A high inflation economy is one where a larger fraction of nominal GDP is paid out to bond holders to compensate them for loss in purchasing power. This in theory should depress profits. However, should it depress dividends and proprietors income after capital adjustments? I am not sure.
Jim Hamilton has a nice breakdown on all the positive signs for US growth. I even have a new presentation I am giving titled “Don’t Be Lulled into Fall Sense of Despair” that basically argues that if things go as planned the US economy will be growing steadily and so will profits and tax revenues.
All that having been said my worry is that this will cause the Fed to back off of its aggressive stimulus policy. The Fed should stay the course with QE2 and consider QE3.

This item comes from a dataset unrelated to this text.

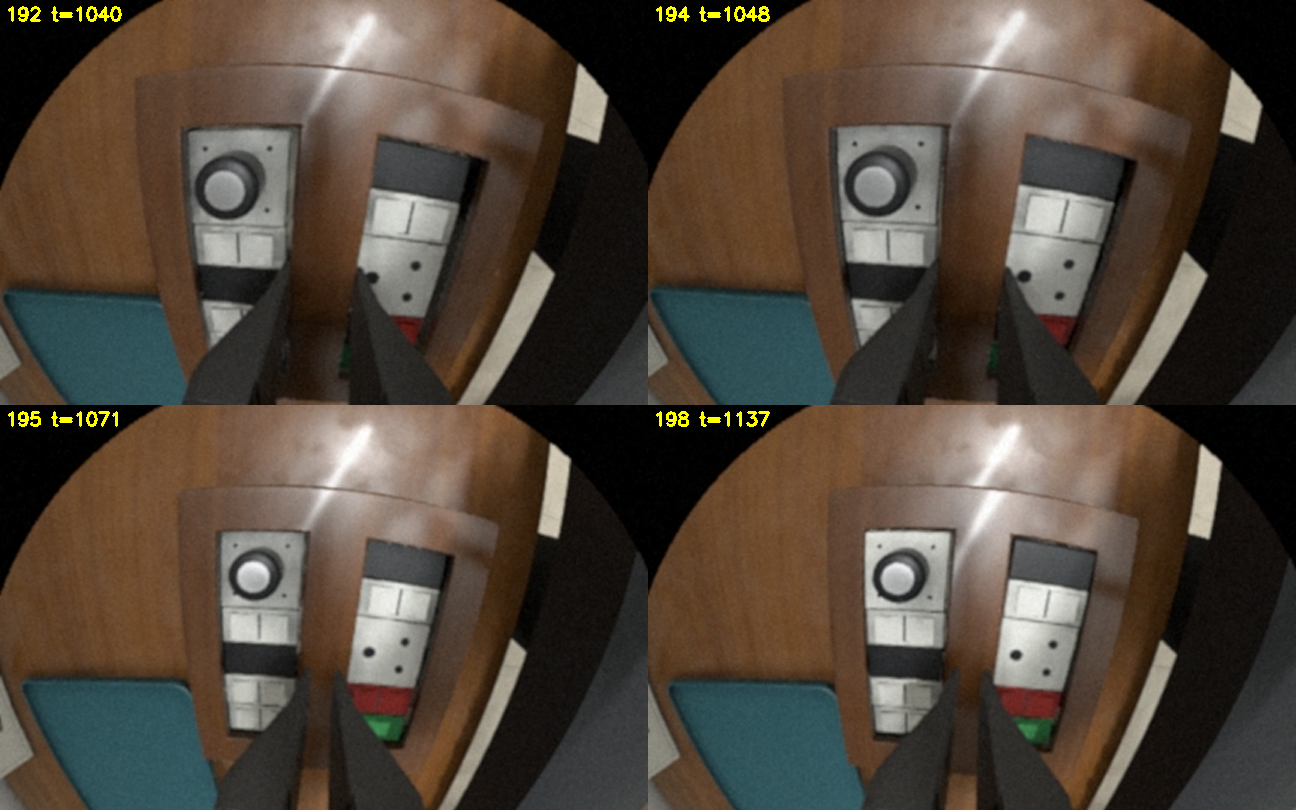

As I have mentioned before, we are conditioned to think of 3 – 4% growth as strong. However, that is in a world where there are few slack resources. This is not our world. Our world has plenty of idle resources.
6% growth is not unrealistic. I urge the Fed to push towards that goal. High profits and growing government revenues are great but we need to put people back to work.
The Mankiw Rule for example doesn’t call for raising the funds rate above zero until the (unemployment rate – core inflation) rate drops below 6. Right now we are still above 7.5
Indeed here is what the Mankiw Rule says the Fed Funds rate should be
We are still deep into negative territory meaning that we need additional monetary stimulus above and beyond a zero interest rate.
As a side note, I would love to claim that QE2 is behind this increased growth but that is premature. The timing is right on, but we need more evidence before we can claim intellectual victory.
Can someone explain to me a model of an economy where this makes sense?
For the economy, a slower increase in the population raises concerns about American competitiveness. But it could actually be a good thing. A number of economists, including the Federal Reserve Chairman Ben Bernanke are worried about the lack of inflation and income growth in the United States. Fewer workers could drive up salaries. What’s more, fewer new Americans might help slow government spending. That may curtail the rising US federal debt, which many think will soon cause interest rates to jump and hold down US GDP growth. “At a time of fewer government resources, fewer new people might not be such a bad thing,” says New Hampshire’s Johnson.
This seems very wrong to me. For one thing we have an aging population who we are going to need to support, and the less working age population we have to support them the more of a burden they become. Like a pyramid scheme you can’t permanently improve this situation with faster and faster population growth, but you certainly can make the situation worse by decreasing the number of working people per retired person. In addition, lots of government spending, like defense spending, is non-rivalrous public goods so that a higher the population means a lower the per-capita cost. I’m very curious to hear how Kenneth Johnson, the “population expert” from which this claim comes, sees per-capita government spending decreasing. Or perhaps he is talking only about total spending, but why should that be a concern?
Likewise I find his claim that lower population growth will drive up salaries to be confusing. After all one man’s salary is another man’s price, which decreases his real wage. Perhaps he thinks there are basically two types of people: skilled and unskilled. And that what’s really happening is population growth is decreasing in the unskilled which will make them more scarce relative to the skilled, and thus able to command a higher wage. I don’t find this very believable, either empirically or as a model for our economy.
Can someone explain to me a model where decreasing population growth raises real wages and decreases per capita government spending? I do not mean to be dismissive of Professor Johnson or his claims, but I am at a loss here.